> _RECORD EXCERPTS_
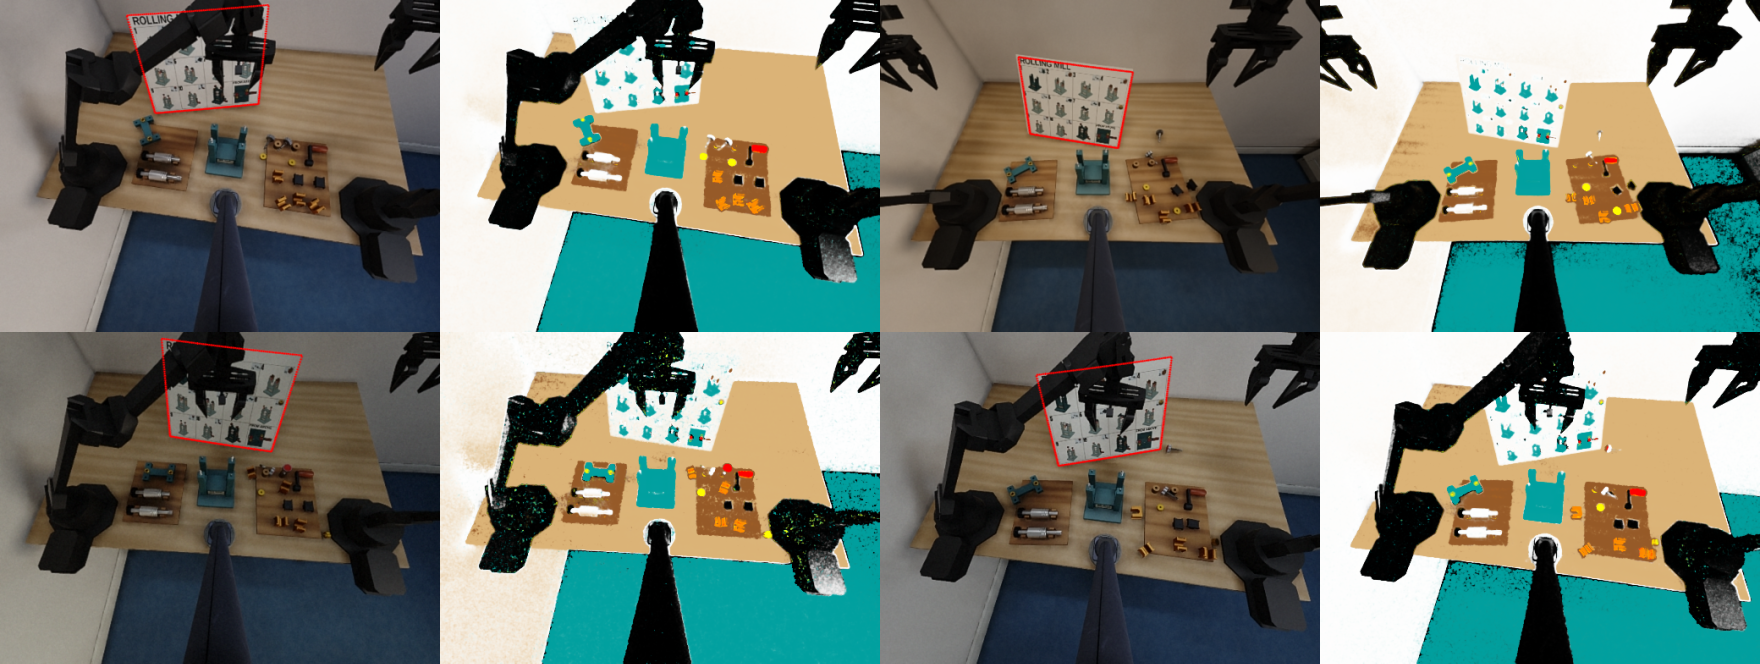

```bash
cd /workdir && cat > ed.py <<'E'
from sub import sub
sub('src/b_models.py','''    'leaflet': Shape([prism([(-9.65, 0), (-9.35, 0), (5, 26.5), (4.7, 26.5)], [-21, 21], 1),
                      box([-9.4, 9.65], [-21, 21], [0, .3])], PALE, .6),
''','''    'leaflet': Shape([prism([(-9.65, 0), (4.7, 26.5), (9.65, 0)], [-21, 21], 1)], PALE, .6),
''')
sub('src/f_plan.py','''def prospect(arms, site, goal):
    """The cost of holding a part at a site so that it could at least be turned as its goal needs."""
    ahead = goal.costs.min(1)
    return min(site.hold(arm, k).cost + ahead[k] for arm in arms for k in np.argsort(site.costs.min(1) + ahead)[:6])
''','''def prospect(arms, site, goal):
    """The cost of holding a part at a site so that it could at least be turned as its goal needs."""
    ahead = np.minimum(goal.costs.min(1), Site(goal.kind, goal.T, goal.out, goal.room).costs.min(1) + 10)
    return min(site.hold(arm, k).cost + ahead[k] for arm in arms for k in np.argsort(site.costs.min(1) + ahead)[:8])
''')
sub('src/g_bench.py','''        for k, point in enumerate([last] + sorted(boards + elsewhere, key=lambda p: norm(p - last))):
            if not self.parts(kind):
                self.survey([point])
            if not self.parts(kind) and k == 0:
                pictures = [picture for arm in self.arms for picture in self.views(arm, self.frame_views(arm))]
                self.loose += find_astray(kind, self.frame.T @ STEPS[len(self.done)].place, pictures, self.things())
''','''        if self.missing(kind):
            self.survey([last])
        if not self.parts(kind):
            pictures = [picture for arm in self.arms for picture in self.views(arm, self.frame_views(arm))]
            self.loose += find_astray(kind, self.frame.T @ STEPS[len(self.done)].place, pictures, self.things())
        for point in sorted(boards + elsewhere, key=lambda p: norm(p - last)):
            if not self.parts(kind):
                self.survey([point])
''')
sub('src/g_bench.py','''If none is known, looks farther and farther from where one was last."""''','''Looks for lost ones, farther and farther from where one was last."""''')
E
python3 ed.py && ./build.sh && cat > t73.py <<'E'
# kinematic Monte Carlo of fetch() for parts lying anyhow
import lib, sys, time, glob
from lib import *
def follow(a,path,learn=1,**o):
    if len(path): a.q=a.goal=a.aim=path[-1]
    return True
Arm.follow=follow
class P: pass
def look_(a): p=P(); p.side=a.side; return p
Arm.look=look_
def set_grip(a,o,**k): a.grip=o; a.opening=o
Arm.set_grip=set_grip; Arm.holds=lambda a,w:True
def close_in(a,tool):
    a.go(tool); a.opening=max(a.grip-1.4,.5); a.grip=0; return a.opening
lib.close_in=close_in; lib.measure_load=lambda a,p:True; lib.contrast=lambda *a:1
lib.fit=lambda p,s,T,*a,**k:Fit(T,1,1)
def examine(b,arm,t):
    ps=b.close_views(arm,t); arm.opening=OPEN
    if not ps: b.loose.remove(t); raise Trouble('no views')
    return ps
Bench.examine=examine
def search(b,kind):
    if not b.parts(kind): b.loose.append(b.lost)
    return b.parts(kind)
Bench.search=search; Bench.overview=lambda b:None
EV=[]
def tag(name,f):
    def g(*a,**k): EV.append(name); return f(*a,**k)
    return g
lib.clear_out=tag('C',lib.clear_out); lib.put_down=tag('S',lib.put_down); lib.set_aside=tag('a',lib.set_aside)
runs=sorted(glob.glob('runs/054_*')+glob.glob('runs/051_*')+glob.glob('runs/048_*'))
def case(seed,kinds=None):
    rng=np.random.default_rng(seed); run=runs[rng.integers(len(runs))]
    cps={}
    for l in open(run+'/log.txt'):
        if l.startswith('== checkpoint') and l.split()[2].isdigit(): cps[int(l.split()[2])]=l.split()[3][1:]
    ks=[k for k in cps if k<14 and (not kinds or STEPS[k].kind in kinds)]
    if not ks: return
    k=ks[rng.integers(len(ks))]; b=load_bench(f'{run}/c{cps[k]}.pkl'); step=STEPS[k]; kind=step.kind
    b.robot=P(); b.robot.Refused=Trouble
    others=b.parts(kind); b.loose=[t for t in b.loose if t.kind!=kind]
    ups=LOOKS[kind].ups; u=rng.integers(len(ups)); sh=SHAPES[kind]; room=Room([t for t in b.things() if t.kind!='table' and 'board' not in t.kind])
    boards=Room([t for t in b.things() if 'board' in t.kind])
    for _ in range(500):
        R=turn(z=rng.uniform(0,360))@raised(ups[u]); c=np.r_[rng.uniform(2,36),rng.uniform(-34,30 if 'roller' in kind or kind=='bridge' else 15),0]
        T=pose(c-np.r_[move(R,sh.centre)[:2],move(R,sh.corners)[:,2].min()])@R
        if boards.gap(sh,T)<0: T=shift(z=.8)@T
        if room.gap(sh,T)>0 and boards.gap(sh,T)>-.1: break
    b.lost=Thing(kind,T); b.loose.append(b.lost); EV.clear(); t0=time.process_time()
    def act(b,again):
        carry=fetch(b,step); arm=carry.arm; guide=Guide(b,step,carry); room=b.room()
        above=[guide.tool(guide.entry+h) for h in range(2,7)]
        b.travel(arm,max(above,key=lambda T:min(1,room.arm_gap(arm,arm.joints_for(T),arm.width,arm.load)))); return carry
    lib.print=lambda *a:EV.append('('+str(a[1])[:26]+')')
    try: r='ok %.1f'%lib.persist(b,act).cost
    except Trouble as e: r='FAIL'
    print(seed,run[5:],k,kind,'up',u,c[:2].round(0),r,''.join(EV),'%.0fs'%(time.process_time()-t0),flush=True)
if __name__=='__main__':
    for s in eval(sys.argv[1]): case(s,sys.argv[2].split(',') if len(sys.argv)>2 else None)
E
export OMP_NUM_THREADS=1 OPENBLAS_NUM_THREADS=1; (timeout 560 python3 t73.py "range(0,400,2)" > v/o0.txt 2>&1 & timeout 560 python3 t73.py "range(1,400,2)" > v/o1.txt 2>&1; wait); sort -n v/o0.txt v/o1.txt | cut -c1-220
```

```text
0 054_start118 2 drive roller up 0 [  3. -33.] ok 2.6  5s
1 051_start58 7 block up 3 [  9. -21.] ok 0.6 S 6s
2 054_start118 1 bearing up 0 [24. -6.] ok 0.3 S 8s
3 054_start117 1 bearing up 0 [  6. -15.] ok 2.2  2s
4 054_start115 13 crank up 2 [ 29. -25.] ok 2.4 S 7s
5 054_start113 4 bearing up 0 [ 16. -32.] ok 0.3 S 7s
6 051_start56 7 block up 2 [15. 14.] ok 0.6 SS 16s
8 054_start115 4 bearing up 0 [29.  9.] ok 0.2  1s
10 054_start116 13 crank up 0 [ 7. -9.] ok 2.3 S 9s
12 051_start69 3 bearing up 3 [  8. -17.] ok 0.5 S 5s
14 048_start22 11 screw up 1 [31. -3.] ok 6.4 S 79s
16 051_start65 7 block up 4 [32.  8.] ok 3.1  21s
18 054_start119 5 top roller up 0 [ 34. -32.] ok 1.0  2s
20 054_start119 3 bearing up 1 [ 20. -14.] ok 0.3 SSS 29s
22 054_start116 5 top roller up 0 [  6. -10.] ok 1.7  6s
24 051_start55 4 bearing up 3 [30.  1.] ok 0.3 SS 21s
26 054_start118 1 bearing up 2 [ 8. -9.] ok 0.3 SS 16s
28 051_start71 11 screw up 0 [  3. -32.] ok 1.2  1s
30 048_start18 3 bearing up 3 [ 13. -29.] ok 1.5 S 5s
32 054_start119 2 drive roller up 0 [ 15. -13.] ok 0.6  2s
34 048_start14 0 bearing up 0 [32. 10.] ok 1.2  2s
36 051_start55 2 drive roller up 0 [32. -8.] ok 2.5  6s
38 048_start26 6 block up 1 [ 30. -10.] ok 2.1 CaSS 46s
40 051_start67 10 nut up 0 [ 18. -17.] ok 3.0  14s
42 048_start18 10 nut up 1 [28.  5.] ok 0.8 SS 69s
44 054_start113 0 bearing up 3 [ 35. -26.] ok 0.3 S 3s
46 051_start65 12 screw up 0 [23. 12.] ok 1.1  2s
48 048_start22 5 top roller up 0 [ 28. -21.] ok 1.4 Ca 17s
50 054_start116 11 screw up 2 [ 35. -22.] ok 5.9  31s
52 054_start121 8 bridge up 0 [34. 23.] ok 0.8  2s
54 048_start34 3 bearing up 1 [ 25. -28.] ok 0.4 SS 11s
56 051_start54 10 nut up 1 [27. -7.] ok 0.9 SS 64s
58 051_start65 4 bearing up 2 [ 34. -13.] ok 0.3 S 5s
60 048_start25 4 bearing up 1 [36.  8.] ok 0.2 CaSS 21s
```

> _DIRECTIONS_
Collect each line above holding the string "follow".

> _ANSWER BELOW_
def follow(a,path,learn=1,**o):
Arm.follow=follow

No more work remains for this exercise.